Cohesion of regolith: Measurements of meteorite powders

• Published in: Icarus (New York, N.Y. 1962) Vol. 360; p. 114357
• Main Authors: Nagaashi, Yuuya, Aoki, Takanobu, Nakamura, Akiko M.
• Format: Journal Article
• Language: English
• Published: Elsevier Inc 15.05.2021
• ISSN: 0019-1035; 1090-2643
• DOI: 10.1016/j.icarus.2021.114357

The cohesion of particles has a significant effect on the properties of small bodies. In this study, we measured in open air, the cohesive forces of tens of micron-sized irregularly shaped meteorite, silica sand, glass powder, and spherical glass particles, using a centrifugal method. In addition, we estimated the amount of water vapor adsorbed on the particles under the measurement conditions. The measured cohesive forces of the meteorite particles are tens of times smaller than those of an ideally spherical silica particle and correspond to the submicron-scale effective (or equivalent) curvature radius of the particle surface. Moreover, based on the estimated amount of water vapor adsorbed on the particles, we expect the cohesive forces of the particles in airless bodies to be approximately 10 times larger than those measured in open air.
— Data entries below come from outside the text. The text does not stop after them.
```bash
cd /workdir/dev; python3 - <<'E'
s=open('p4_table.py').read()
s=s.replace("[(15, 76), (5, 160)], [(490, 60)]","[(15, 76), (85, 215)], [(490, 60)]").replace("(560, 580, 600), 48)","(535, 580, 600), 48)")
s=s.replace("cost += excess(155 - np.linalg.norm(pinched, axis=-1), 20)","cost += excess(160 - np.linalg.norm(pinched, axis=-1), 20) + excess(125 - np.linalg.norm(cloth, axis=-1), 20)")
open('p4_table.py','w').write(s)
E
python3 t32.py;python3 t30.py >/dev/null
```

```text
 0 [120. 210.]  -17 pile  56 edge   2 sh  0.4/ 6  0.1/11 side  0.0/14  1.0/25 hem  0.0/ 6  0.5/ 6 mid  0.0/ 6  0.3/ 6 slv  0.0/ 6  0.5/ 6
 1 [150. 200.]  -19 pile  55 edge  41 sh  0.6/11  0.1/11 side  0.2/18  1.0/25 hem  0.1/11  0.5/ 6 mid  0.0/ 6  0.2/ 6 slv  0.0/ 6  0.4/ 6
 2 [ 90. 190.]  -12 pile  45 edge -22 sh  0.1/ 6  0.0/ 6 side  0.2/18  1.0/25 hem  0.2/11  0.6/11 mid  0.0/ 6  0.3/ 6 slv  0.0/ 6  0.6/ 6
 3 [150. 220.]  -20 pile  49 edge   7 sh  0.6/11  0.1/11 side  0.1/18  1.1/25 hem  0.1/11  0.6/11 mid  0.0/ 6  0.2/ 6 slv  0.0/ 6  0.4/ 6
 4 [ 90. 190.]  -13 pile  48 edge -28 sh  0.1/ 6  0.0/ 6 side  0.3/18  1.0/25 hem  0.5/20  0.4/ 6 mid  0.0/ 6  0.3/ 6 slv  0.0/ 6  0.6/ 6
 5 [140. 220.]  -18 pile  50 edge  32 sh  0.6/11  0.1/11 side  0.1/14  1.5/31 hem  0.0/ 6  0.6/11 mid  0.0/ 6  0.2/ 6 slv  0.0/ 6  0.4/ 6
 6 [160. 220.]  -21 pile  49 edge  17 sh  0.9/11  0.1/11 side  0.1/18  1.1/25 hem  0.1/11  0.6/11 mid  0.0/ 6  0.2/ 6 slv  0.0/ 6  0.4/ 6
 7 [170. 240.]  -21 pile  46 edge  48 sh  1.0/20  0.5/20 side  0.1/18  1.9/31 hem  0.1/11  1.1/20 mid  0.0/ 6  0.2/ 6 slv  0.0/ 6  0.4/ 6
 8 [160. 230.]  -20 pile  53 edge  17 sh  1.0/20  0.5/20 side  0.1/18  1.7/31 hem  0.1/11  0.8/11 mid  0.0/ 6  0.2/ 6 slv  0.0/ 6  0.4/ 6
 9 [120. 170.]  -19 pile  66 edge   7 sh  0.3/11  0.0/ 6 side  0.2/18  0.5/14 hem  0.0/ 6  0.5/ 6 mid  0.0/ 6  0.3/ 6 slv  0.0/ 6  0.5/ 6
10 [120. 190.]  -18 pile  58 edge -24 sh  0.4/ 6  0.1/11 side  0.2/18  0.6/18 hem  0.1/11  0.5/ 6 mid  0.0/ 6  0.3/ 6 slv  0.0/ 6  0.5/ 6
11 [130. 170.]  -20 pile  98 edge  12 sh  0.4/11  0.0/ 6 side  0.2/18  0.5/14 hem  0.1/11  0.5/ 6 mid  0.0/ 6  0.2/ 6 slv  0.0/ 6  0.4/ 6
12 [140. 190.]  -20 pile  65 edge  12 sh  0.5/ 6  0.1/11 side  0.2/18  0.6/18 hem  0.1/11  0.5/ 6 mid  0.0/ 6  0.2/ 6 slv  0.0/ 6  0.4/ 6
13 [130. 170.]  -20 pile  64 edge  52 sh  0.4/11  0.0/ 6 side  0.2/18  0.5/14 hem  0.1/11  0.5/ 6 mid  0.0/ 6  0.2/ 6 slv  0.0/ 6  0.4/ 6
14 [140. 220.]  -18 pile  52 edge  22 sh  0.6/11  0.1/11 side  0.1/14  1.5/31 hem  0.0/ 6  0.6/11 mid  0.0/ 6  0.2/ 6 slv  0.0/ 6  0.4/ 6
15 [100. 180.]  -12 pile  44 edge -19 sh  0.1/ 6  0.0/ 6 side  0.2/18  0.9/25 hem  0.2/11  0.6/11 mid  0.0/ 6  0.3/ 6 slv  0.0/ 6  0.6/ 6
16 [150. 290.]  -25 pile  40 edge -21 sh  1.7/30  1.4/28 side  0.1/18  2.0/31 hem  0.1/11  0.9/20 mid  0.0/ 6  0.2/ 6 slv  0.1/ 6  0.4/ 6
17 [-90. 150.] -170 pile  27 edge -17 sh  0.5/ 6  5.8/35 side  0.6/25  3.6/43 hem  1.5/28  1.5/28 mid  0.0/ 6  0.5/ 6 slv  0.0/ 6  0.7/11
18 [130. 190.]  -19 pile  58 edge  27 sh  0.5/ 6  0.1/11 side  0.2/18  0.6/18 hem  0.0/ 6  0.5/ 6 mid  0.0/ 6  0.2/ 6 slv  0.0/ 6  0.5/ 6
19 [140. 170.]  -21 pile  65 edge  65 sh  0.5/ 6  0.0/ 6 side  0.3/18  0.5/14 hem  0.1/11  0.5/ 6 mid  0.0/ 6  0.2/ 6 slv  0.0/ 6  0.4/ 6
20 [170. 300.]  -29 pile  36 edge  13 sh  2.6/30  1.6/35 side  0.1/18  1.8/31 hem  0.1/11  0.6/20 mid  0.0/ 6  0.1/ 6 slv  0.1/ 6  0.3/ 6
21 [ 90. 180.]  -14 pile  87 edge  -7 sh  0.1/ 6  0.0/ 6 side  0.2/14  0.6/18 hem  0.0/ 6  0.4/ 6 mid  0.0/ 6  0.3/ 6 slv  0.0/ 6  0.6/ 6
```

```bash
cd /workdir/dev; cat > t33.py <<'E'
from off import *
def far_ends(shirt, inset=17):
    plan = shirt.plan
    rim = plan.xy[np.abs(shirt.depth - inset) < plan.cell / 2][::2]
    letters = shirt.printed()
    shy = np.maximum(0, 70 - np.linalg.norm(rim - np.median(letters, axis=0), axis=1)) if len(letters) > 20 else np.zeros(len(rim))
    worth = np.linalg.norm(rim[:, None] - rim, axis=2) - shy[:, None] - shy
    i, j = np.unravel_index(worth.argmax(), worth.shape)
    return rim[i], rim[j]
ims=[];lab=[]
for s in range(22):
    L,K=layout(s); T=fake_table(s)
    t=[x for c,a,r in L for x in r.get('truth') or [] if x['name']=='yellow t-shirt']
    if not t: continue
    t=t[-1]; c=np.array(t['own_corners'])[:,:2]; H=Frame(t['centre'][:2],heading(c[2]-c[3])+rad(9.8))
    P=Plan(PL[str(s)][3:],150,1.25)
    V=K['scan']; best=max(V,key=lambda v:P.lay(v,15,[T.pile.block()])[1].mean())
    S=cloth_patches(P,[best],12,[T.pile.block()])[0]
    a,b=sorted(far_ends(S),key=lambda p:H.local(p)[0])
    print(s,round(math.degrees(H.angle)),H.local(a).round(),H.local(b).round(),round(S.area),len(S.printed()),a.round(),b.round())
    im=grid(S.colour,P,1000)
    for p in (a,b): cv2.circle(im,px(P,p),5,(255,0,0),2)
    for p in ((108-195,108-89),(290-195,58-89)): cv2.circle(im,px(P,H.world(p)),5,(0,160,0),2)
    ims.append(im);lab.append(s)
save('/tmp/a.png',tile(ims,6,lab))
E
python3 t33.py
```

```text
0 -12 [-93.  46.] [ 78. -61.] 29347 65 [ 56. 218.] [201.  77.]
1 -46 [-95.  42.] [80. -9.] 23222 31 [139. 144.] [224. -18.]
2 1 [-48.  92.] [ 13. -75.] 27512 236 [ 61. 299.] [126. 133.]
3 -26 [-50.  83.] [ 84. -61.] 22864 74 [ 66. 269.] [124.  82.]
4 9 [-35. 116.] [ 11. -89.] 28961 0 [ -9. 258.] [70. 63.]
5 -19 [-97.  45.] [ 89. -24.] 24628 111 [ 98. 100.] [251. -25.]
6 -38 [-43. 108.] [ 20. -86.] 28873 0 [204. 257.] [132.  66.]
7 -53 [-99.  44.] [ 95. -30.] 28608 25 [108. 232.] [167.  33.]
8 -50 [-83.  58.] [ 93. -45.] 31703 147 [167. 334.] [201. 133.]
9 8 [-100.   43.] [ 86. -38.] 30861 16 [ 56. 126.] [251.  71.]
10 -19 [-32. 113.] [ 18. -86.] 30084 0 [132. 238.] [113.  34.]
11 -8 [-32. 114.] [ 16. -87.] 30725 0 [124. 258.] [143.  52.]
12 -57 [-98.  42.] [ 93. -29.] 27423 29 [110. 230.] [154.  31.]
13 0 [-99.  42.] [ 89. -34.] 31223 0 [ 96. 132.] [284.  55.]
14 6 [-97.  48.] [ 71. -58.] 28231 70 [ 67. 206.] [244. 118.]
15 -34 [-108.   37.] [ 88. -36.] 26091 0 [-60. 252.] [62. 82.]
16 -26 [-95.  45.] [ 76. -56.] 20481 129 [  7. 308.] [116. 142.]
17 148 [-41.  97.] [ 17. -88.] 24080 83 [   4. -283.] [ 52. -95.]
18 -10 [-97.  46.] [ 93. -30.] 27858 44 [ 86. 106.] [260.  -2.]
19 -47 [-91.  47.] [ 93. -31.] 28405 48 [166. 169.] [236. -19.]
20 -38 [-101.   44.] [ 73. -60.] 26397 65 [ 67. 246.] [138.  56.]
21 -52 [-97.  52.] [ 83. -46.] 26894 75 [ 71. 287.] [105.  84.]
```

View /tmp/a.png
Based on the measurement results, we estimate that the cohesive forces of the particles on asteroids are typically in the sub-micro-Newton range, and that the particles on fast-rotating asteroids are tens of microns in size. •We measured the cohesive forces of tens of micron-sized meteorite particles.•The forces were tens of times smaller than those of an ideal silica sphere.•We measured the amount of water vapor adsorbed on the particles.•Approximately two water-vapor adsorption layers were estimated.•The cohesive force of asteroidal particles would be typically in sub-micronewtons.